Protagonist Transmigration : Its Best If I Became A Villain

Protagonist Transmigration : Its Best If I Became A Villain
Treason (4)


__ADS_3

Berita mengenai runtuhnya dunia dalam sistem yang menjadi kabar duka meninggalnya pemilik dunia sistem menyebar dengan sangat cepat.


Tidak ada yang tahu penyebab sebenarnya. Mereka hanya tahu rumor yang mengatakan kalau pemilik dunia sistem membunuh putri sulung kaisar surga tingkat 5 karena pertarungan hebat.


Apakah pemilik dunia sistem menderita luka berat karena pertarungan itu juga sehingga dia juga tewas ? Namun ada juga rumor yang mengatakan kalau pemilik dunia spatial belum mati. Itu karena tidak satupun bukti menunjukkan kematian pemilik dunia spatial.


Tentu saja rumor tidak terbantahkan bahwa dimensi ruang dan waktu telah runtuh menandakan bahwa pemiliknya sudah tiada.


Setelah hari dimana Darius II berhasil melarikan diri dari reruntuhan sistem, dia kembali ke istananya membawa putri xue yan bersamanya.


Dia mengingat bagaimana buruknya keadaan mireuk. Mengapa dia melakukan hal seperti itu. Dia merasa sedikit bersalah karena sedikit banyak dialah orang yang menekan Mireuk. Meski dia ingin bersama Mireuk sampai dengan kondisinya membaik itu mendapatkan pertentangan dari Miryang.

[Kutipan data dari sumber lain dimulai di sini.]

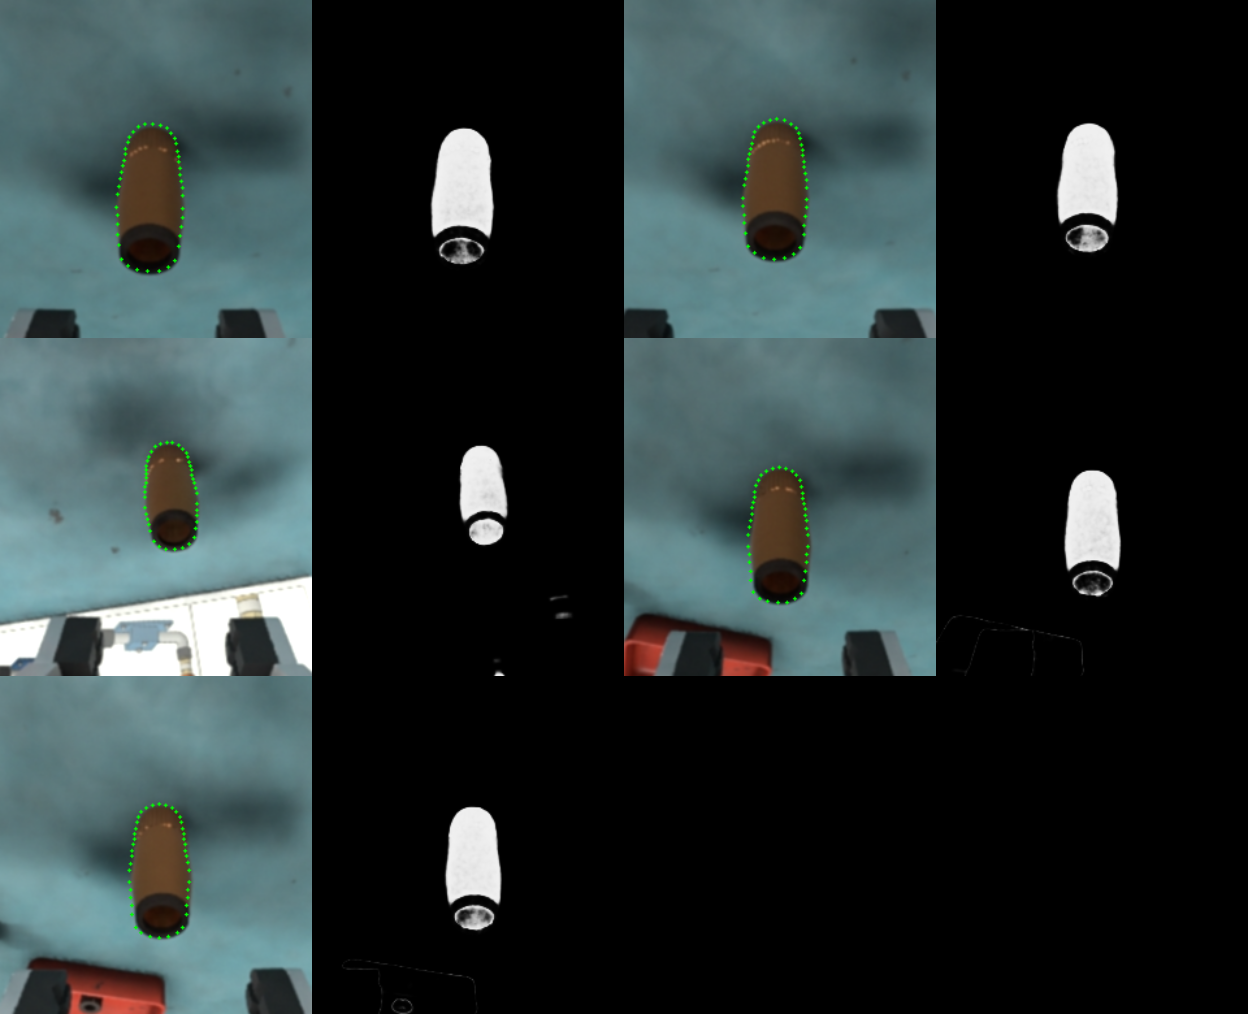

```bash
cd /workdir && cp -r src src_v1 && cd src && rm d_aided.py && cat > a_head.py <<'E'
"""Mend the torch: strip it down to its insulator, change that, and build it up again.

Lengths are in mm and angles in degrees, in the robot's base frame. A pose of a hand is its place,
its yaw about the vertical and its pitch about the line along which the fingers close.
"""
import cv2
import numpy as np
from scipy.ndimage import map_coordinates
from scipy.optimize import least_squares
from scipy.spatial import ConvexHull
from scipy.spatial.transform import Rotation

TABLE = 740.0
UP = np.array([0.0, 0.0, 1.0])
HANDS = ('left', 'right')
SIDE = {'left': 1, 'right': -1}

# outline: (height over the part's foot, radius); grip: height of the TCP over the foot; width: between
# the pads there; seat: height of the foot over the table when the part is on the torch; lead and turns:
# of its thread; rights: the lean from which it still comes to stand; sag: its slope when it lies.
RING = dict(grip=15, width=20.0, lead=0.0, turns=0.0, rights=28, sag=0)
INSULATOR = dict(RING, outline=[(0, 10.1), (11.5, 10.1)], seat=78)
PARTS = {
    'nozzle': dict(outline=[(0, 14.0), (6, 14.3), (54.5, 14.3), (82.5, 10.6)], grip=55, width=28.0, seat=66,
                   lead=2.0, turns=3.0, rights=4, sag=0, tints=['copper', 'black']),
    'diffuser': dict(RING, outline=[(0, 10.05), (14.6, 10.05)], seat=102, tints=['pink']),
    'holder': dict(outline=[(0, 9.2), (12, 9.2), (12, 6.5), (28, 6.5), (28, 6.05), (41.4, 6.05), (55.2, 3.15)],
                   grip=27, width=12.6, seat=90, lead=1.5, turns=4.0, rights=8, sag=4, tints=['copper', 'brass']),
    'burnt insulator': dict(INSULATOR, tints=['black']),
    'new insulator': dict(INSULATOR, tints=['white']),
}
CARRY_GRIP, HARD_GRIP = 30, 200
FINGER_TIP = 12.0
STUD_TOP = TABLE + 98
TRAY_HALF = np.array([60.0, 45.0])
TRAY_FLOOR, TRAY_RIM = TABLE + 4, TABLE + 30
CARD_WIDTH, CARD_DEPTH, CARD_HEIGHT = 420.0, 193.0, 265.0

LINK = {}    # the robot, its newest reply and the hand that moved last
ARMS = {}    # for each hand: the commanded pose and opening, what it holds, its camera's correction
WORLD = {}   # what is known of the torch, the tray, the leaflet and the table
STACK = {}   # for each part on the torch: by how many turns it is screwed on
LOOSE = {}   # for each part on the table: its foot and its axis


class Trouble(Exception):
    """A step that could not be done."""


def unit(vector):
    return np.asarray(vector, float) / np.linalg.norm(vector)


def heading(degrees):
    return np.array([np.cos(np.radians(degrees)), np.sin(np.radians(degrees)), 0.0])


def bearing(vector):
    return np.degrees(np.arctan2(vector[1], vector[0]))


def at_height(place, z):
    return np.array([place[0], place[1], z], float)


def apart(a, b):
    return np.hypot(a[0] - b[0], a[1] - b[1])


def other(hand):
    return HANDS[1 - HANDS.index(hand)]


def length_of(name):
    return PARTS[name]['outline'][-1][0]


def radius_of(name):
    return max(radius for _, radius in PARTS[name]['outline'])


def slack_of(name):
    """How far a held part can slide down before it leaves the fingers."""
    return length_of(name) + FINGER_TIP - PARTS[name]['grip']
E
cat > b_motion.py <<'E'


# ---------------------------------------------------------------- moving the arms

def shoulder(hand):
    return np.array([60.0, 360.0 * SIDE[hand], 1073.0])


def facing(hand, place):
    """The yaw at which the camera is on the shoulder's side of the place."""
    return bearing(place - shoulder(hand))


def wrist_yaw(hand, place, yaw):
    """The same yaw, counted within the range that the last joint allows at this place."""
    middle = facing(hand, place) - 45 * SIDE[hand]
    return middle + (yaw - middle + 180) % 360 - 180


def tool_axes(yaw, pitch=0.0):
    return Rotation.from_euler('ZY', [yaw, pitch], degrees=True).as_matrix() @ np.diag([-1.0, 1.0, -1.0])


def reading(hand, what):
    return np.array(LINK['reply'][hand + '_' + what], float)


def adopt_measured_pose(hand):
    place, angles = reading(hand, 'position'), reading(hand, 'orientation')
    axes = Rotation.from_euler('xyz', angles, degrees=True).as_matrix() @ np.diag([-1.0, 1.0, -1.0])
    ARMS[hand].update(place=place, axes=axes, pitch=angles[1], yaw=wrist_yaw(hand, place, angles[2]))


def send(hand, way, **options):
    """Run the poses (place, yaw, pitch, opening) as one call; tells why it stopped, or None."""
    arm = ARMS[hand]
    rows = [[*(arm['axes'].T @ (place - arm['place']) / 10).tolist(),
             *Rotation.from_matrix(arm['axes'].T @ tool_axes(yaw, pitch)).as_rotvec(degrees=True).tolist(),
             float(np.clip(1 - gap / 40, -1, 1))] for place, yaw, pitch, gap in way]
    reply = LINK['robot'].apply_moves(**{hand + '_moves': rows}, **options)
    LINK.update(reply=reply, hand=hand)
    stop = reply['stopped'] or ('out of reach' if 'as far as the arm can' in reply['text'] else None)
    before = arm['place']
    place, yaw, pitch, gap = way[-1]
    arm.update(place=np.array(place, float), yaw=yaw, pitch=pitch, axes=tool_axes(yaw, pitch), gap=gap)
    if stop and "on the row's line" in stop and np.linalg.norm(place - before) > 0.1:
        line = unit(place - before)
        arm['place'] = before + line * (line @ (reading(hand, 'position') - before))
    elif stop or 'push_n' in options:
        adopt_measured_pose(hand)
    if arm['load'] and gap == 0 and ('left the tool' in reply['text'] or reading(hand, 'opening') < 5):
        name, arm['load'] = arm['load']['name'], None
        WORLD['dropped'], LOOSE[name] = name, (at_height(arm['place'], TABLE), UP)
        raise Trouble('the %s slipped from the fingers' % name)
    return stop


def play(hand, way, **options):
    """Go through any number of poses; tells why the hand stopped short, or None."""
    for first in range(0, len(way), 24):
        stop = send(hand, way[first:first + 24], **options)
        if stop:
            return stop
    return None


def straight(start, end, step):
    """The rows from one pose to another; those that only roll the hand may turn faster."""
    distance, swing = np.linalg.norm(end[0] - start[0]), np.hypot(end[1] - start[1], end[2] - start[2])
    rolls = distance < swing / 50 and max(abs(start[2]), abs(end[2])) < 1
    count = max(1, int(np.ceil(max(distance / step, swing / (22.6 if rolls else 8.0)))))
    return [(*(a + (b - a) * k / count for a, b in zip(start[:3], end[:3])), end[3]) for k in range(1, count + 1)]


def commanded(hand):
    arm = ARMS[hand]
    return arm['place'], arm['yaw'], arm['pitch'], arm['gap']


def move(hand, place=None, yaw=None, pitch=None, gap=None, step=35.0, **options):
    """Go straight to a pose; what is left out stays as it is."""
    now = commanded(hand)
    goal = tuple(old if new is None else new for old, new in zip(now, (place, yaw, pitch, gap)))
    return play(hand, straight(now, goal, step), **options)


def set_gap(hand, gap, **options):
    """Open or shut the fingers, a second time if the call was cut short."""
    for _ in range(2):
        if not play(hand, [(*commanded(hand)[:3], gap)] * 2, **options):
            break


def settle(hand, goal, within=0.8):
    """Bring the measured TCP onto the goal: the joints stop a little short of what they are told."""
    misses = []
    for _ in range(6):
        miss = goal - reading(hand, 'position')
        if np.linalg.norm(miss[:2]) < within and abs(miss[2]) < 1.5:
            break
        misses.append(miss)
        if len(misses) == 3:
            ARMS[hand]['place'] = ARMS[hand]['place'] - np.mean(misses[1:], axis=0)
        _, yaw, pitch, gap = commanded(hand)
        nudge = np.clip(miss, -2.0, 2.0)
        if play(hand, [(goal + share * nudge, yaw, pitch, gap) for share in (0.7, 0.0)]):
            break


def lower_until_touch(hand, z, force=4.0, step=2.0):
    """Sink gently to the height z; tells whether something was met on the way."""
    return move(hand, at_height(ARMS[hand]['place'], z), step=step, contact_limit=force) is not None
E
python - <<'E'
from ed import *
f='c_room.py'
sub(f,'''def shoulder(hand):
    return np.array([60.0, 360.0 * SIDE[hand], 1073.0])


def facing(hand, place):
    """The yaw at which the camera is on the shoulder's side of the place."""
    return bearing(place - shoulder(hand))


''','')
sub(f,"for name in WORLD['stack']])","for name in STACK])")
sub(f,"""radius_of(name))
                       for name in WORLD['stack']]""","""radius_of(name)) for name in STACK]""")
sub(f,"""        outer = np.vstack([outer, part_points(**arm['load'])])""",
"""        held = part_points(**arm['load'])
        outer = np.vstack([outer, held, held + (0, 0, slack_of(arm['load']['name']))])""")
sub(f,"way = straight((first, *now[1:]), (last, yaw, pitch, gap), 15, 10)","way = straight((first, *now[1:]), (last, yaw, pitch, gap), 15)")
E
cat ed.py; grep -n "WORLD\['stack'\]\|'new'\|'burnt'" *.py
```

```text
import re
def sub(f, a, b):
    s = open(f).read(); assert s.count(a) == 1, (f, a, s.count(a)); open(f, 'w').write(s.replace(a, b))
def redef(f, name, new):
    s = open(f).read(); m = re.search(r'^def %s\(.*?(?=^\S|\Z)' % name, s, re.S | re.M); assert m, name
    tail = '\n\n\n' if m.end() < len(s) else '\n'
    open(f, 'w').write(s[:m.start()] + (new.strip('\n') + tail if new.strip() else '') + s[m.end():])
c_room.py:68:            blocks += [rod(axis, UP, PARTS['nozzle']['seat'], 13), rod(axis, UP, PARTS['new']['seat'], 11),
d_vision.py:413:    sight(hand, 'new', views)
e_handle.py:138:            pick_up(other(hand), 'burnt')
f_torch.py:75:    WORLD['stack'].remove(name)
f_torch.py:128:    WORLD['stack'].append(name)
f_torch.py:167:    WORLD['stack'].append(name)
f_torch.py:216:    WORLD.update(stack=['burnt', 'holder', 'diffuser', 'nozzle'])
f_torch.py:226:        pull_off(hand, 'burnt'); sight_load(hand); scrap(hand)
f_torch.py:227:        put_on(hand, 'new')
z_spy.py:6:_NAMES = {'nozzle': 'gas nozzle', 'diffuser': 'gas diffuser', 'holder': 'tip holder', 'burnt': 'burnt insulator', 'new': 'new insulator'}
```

" Ini bukan tanggung jawab anda.


Anda bisa tenang. Bawa anak itu dan pergi dari sini.


Mulai dari sini serahkan padaku. " Ucap Miryang menyuruh Darius II untuk segera meninggalkan mereka.


Tidak ada yang bisa Darius II lakukan di sini, jadi dia memutuskan untuk kembali ke kediamannya.


" Tunggu sebentar, yang mulia Darius II " Suara lemah Mireuk menghentikannya.


" Yang mulia ? "


" Mireuk "


Darius II berbalik menuju ke samping kasur mireuk yang sedang berbaring.


" Yang mulia Darius II,


Seperti yang anda ketahui, kalau yan er


melakukan tabu untuk membersarkan anaknya. " Mireuk mulai menjelaskan.


" Aku positif, bahwa saat ini tidak ada yang mengetahui berita kehamilan yan er selain anda. Apa itu benar? " Ucap mireuk.


" ... " Darius II mencoba menelaah kata-kata mireuk.


Berita kehamilan Xue yan ?


Itu benar, tidak ada yang mengetahui kehamilan xue yan. Kalau Darius II tidak secara kebetulan menemukan xue yan. Saat itu pasti ...


Selain xue yan memaksakan waktu pada anaknya, dia juga memaksakan waktu pada kehamilannya menyebabkan ketidak stabilan energinya.


Itu berarti.


" Saat ini hanya beberapa orang yang mengetahui rahasia ini? "


Darius II menganggukkan kepalanya.


" Aku harap kamu mampu menyembunyikan rahasia ini dengan baik. "


Uhuk Uhuk, mireuk mulai batuk darah. Miryang membantunya membersihkan darah kotor yang keluar.


" Pada situasi ini, aku tidak ingin membiarkan siapa pun mengetahui identitas anak itu, terutama aku tidak ingin beberapa petinggi mengetahuinya. "


Darius II menganggukkan kepala. Dia sedikit paham situasi yang belakangan ini di alami Xue yan. Itu pasti berhubungan dengan identitas pria yang menghamili Xue yan. Tidak banyak identitas yang cocok dengan situasi ini.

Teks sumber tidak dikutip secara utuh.